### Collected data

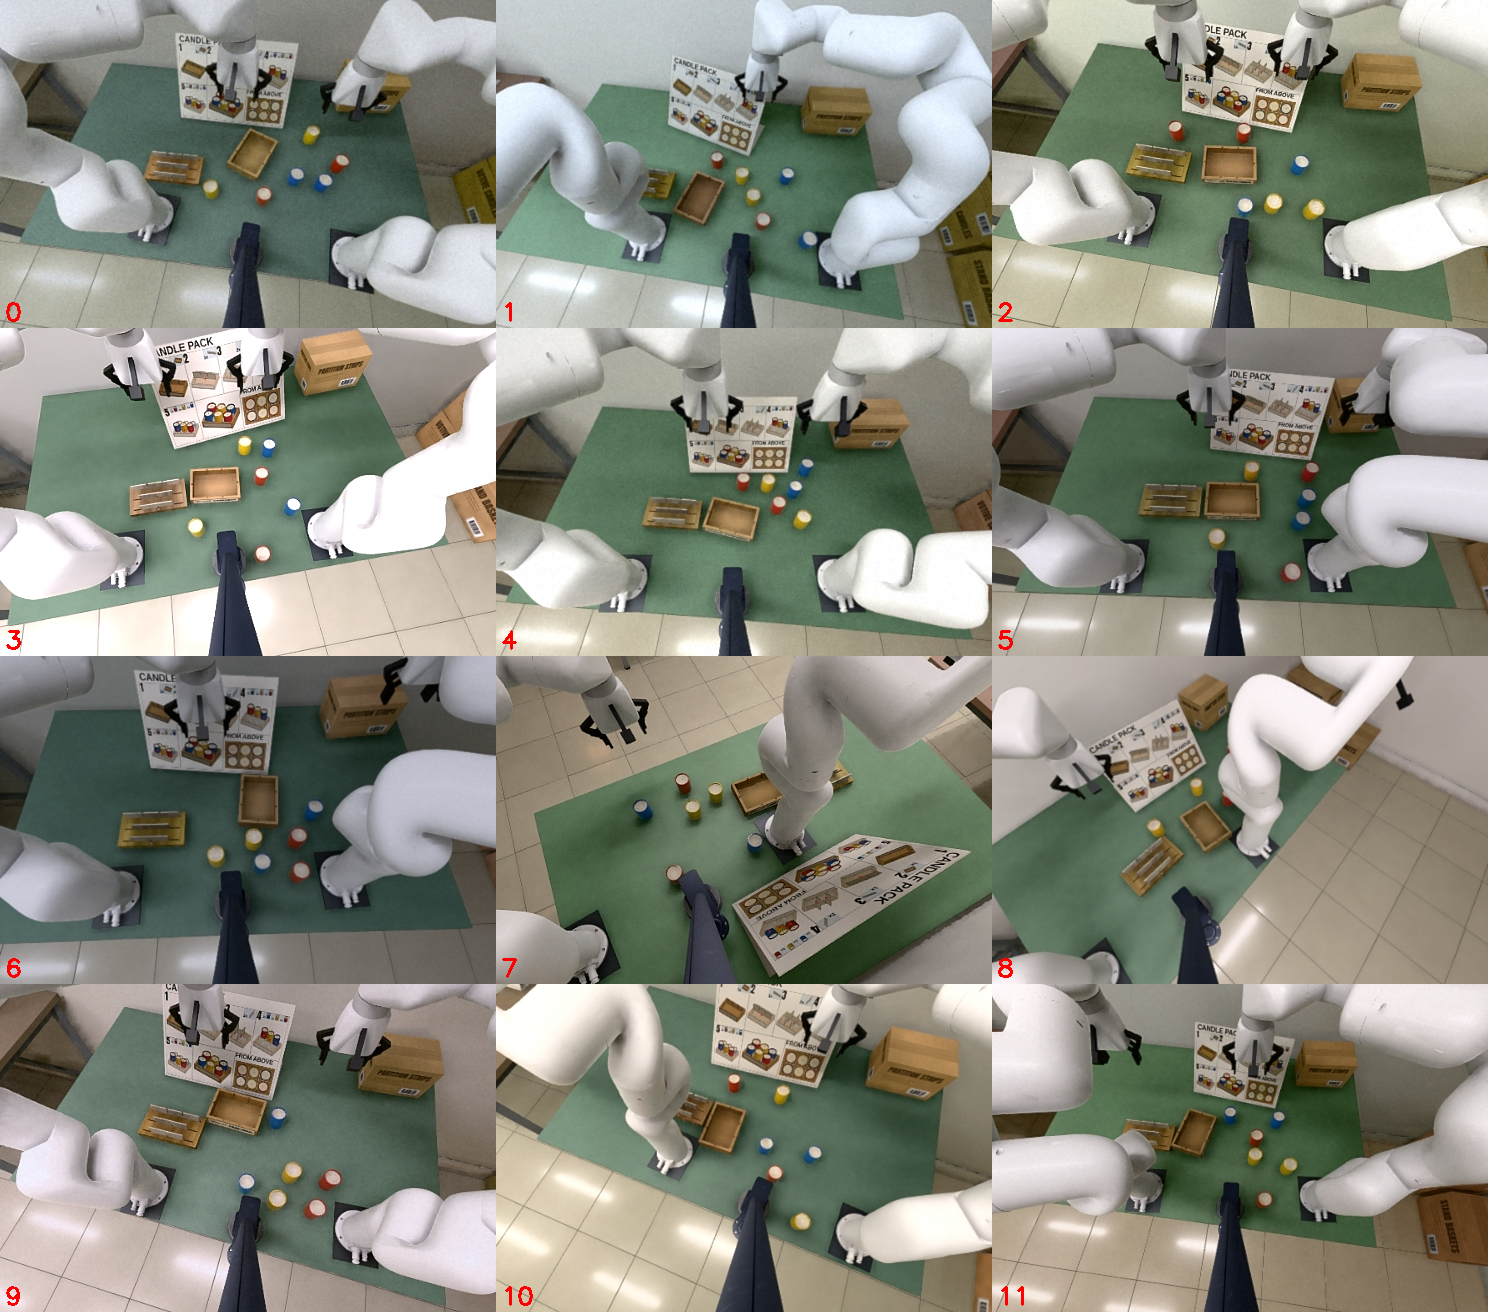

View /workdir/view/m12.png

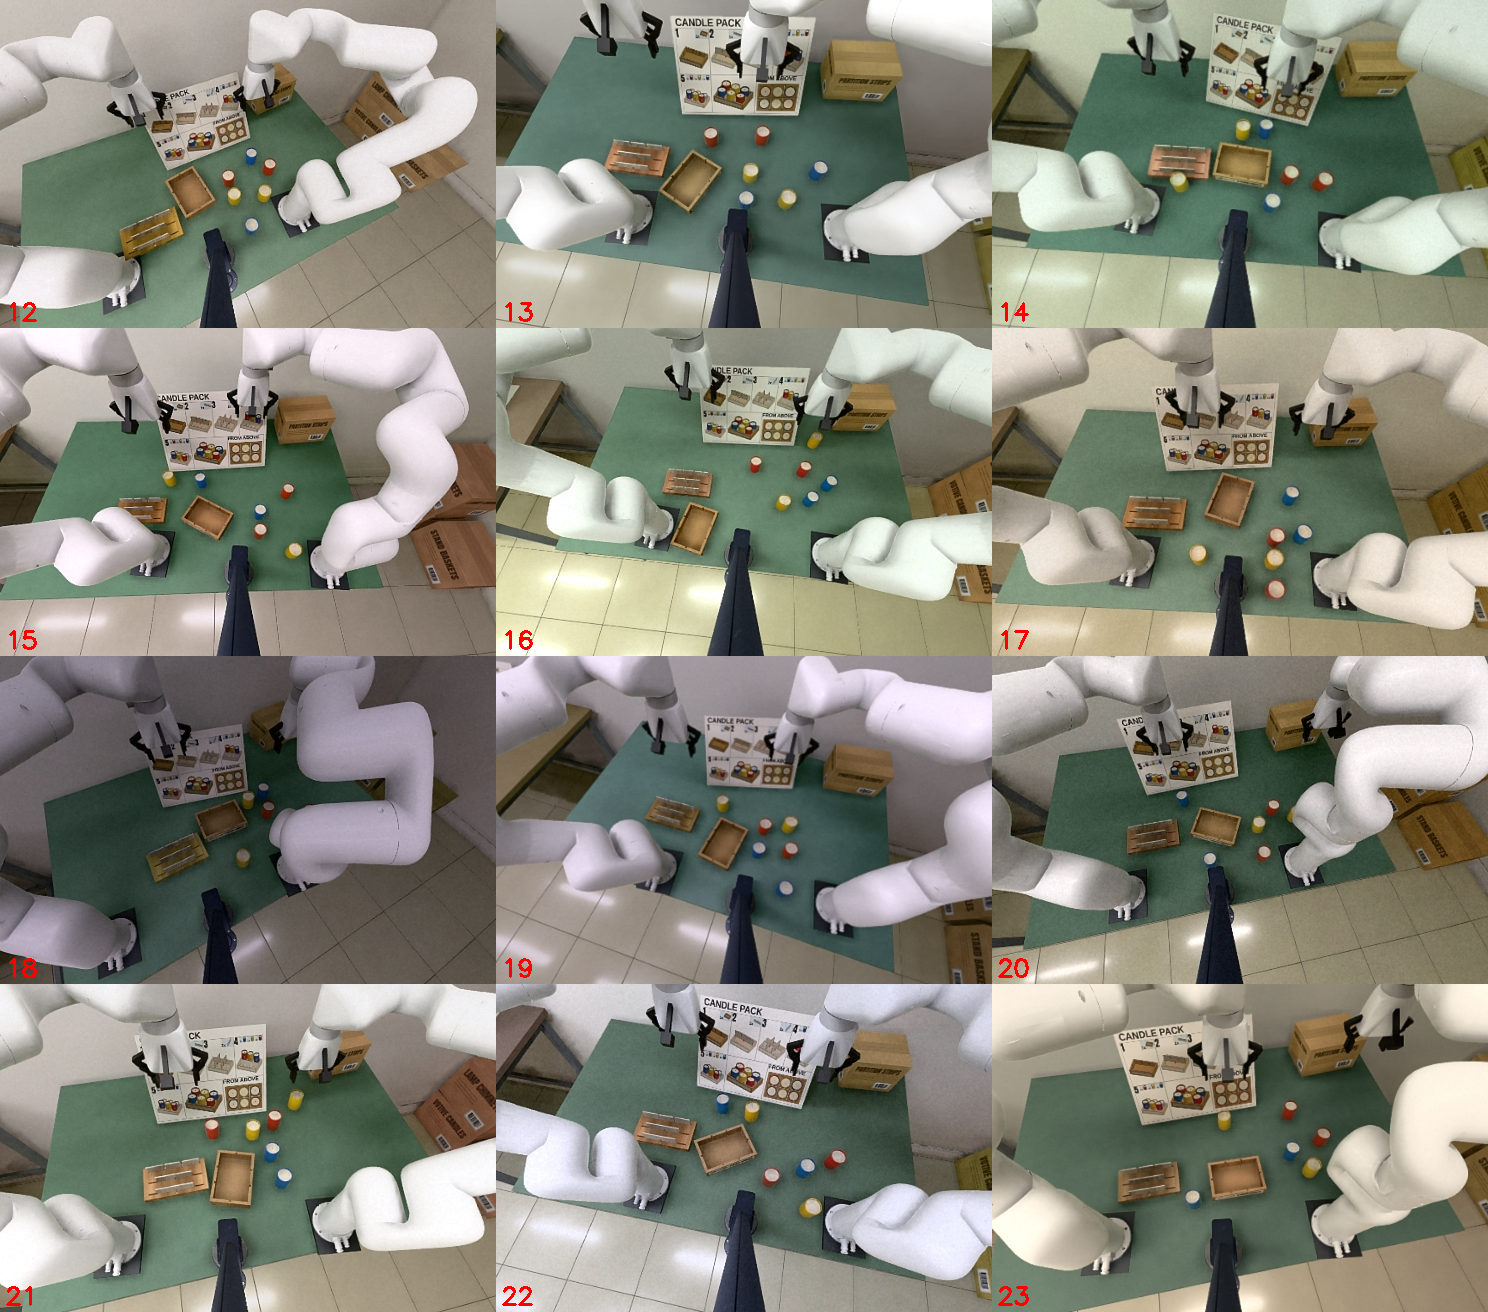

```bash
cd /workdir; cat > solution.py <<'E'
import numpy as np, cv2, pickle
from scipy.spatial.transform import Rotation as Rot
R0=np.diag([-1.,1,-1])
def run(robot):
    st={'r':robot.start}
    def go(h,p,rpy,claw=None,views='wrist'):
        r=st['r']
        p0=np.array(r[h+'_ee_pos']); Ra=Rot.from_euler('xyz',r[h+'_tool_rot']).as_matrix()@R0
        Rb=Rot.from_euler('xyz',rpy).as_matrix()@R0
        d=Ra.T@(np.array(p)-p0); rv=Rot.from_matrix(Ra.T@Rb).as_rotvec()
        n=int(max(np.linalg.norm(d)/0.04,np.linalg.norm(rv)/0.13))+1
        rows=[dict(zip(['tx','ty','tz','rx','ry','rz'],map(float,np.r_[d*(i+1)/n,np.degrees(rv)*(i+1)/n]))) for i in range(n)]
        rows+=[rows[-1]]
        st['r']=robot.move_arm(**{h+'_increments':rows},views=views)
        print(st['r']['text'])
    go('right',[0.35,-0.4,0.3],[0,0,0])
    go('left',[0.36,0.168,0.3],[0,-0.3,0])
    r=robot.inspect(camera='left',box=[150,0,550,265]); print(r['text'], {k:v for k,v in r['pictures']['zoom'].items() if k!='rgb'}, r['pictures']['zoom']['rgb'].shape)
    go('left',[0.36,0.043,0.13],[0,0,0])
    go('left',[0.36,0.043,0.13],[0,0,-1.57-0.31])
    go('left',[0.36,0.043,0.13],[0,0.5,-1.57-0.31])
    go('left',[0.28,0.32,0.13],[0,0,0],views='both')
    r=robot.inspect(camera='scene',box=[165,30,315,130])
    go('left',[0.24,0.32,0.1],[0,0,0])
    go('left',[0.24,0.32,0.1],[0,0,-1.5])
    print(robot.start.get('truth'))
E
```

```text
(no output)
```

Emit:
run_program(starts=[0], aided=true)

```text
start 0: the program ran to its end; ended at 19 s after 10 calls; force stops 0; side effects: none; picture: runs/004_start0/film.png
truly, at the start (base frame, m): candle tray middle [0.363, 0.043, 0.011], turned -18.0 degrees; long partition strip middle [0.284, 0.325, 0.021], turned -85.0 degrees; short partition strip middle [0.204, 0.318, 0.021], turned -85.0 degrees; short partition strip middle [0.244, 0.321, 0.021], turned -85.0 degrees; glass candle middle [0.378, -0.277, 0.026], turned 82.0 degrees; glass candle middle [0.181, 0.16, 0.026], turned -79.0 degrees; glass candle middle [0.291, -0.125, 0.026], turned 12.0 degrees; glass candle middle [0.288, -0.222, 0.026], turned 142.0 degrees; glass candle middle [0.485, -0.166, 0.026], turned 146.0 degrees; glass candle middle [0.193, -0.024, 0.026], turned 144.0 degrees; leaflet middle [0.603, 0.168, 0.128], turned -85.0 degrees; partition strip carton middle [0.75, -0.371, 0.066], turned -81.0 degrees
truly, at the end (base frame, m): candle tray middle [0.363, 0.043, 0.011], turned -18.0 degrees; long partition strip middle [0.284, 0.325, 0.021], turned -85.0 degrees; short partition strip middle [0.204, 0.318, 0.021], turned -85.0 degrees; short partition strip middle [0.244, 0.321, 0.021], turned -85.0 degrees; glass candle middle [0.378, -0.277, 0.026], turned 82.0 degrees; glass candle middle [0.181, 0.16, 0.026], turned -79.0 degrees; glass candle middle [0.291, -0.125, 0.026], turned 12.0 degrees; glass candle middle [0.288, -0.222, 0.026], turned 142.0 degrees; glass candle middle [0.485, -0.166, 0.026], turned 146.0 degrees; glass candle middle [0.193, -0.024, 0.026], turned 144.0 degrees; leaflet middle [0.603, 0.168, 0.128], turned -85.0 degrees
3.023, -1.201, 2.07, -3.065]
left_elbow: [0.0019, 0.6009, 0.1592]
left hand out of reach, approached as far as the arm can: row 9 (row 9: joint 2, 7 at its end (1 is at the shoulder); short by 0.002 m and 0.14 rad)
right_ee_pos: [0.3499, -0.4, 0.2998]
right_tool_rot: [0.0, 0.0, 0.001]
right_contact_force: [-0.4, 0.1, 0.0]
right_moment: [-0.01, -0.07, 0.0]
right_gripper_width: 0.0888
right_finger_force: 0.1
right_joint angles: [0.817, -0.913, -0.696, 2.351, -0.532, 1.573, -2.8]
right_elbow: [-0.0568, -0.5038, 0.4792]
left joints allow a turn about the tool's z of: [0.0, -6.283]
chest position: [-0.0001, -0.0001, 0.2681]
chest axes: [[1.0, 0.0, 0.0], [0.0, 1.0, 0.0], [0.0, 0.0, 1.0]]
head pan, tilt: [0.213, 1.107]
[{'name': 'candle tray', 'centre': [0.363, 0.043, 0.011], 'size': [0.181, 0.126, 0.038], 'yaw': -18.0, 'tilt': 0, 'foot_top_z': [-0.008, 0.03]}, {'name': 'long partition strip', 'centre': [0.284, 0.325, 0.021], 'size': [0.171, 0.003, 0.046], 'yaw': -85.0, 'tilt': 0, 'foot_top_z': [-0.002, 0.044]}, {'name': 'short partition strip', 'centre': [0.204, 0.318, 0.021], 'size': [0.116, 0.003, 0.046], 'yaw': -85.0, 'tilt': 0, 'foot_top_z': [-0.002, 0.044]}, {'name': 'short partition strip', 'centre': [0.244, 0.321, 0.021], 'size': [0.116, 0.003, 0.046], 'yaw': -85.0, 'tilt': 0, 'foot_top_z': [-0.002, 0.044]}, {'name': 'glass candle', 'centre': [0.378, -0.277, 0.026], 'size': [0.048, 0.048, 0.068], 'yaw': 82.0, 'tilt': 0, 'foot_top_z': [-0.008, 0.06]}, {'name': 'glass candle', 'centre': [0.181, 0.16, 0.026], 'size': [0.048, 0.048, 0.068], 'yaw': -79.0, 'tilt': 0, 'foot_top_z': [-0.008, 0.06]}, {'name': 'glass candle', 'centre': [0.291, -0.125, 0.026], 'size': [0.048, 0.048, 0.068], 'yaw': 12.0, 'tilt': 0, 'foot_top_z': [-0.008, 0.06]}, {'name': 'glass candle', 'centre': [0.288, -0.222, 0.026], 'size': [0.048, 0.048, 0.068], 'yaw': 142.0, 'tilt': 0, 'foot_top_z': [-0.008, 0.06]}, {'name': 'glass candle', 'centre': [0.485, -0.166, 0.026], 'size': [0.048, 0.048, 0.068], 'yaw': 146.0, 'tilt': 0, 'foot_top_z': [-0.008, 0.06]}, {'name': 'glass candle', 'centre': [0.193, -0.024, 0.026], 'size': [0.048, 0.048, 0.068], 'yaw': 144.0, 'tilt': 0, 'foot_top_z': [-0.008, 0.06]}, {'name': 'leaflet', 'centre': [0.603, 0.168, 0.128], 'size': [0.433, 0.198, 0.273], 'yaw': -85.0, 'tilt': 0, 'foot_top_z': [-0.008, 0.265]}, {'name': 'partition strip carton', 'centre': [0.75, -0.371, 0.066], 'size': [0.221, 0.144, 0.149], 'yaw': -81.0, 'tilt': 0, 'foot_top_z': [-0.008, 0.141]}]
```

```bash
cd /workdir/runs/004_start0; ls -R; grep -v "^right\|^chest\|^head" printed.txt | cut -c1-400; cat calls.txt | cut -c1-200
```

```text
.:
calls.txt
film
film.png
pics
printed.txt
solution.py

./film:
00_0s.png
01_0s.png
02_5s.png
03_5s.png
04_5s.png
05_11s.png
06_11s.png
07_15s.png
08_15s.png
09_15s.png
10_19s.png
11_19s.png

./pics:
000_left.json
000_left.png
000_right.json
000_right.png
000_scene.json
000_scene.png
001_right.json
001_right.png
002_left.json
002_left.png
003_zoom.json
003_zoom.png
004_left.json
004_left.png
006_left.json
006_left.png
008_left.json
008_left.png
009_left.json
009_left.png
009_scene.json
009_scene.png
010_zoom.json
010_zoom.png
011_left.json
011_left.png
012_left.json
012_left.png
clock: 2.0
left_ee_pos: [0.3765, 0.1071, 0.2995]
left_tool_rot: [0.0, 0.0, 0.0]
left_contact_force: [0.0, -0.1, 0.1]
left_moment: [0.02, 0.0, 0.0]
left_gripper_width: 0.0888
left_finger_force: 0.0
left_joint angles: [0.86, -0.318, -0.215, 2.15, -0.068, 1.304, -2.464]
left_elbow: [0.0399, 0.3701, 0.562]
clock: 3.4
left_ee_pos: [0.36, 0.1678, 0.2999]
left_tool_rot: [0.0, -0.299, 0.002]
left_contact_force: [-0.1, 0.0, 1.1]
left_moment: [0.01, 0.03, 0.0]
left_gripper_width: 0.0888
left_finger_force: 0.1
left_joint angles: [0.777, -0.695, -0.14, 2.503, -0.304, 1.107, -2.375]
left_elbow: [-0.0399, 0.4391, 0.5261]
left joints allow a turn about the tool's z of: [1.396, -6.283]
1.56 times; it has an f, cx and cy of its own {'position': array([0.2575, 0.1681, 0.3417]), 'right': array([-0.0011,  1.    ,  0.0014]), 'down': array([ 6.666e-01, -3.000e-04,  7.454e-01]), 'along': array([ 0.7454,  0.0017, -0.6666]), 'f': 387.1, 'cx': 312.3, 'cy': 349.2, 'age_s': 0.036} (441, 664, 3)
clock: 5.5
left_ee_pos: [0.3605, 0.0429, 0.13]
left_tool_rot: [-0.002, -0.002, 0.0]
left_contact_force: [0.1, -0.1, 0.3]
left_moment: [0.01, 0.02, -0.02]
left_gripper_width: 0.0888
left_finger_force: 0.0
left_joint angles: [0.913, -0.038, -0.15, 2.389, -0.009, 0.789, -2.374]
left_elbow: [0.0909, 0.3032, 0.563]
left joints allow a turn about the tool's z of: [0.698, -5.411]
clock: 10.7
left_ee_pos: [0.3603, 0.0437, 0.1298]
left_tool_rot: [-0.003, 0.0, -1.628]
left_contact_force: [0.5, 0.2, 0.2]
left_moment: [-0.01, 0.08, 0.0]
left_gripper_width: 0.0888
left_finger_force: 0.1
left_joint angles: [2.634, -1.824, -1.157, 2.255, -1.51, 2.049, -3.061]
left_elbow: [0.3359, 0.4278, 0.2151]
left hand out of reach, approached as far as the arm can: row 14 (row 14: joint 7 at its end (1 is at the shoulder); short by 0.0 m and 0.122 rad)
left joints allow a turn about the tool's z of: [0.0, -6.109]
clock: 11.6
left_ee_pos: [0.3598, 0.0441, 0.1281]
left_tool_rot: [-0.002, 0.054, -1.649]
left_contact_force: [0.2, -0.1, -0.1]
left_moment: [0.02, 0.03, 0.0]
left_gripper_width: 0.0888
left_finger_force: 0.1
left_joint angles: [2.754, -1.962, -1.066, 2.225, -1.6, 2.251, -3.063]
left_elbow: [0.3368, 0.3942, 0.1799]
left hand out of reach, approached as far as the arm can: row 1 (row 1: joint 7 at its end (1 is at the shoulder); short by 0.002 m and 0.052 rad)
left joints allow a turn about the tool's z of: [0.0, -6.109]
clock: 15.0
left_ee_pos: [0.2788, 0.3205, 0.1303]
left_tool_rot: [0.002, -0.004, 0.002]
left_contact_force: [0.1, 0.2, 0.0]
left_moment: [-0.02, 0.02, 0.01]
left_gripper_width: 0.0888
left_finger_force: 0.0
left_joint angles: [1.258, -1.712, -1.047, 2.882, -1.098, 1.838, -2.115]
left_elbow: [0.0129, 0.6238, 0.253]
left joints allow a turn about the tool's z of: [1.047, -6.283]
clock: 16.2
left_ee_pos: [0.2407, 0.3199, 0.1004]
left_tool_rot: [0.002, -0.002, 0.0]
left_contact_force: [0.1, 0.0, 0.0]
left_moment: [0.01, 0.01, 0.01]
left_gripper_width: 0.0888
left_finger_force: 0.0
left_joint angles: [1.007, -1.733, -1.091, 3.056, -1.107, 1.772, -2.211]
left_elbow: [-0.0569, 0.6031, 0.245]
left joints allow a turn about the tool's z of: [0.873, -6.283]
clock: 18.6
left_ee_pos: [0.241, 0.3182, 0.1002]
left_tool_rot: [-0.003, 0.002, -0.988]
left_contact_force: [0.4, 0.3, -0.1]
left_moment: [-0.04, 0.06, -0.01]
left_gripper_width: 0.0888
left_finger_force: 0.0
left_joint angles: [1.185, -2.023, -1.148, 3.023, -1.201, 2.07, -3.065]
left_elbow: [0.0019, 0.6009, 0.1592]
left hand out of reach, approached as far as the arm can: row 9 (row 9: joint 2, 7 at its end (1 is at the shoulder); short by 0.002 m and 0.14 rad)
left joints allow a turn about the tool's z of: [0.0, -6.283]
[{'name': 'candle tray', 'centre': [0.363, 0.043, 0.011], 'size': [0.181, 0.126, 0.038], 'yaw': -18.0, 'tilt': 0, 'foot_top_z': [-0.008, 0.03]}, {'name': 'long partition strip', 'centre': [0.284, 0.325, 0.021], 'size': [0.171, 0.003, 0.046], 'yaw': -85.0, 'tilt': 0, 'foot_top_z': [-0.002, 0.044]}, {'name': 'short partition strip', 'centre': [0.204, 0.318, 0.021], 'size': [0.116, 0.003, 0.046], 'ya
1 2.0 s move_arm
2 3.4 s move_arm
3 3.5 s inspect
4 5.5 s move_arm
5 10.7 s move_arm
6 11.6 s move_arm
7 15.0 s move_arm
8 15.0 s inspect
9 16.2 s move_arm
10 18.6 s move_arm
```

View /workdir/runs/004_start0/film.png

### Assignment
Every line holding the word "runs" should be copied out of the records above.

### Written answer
start 0: the program ran to its end; ended at 19 s after 10 calls; force stops 0; side effects: none; picture: runs/004_start0/film.png
cd /workdir/runs/004_start0; ls -R; grep -v "^right\|^chest\|^head" printed.txt | cut -c1-400; cat calls.txt | cut -c1-200
View /workdir/runs/004_start0/film.png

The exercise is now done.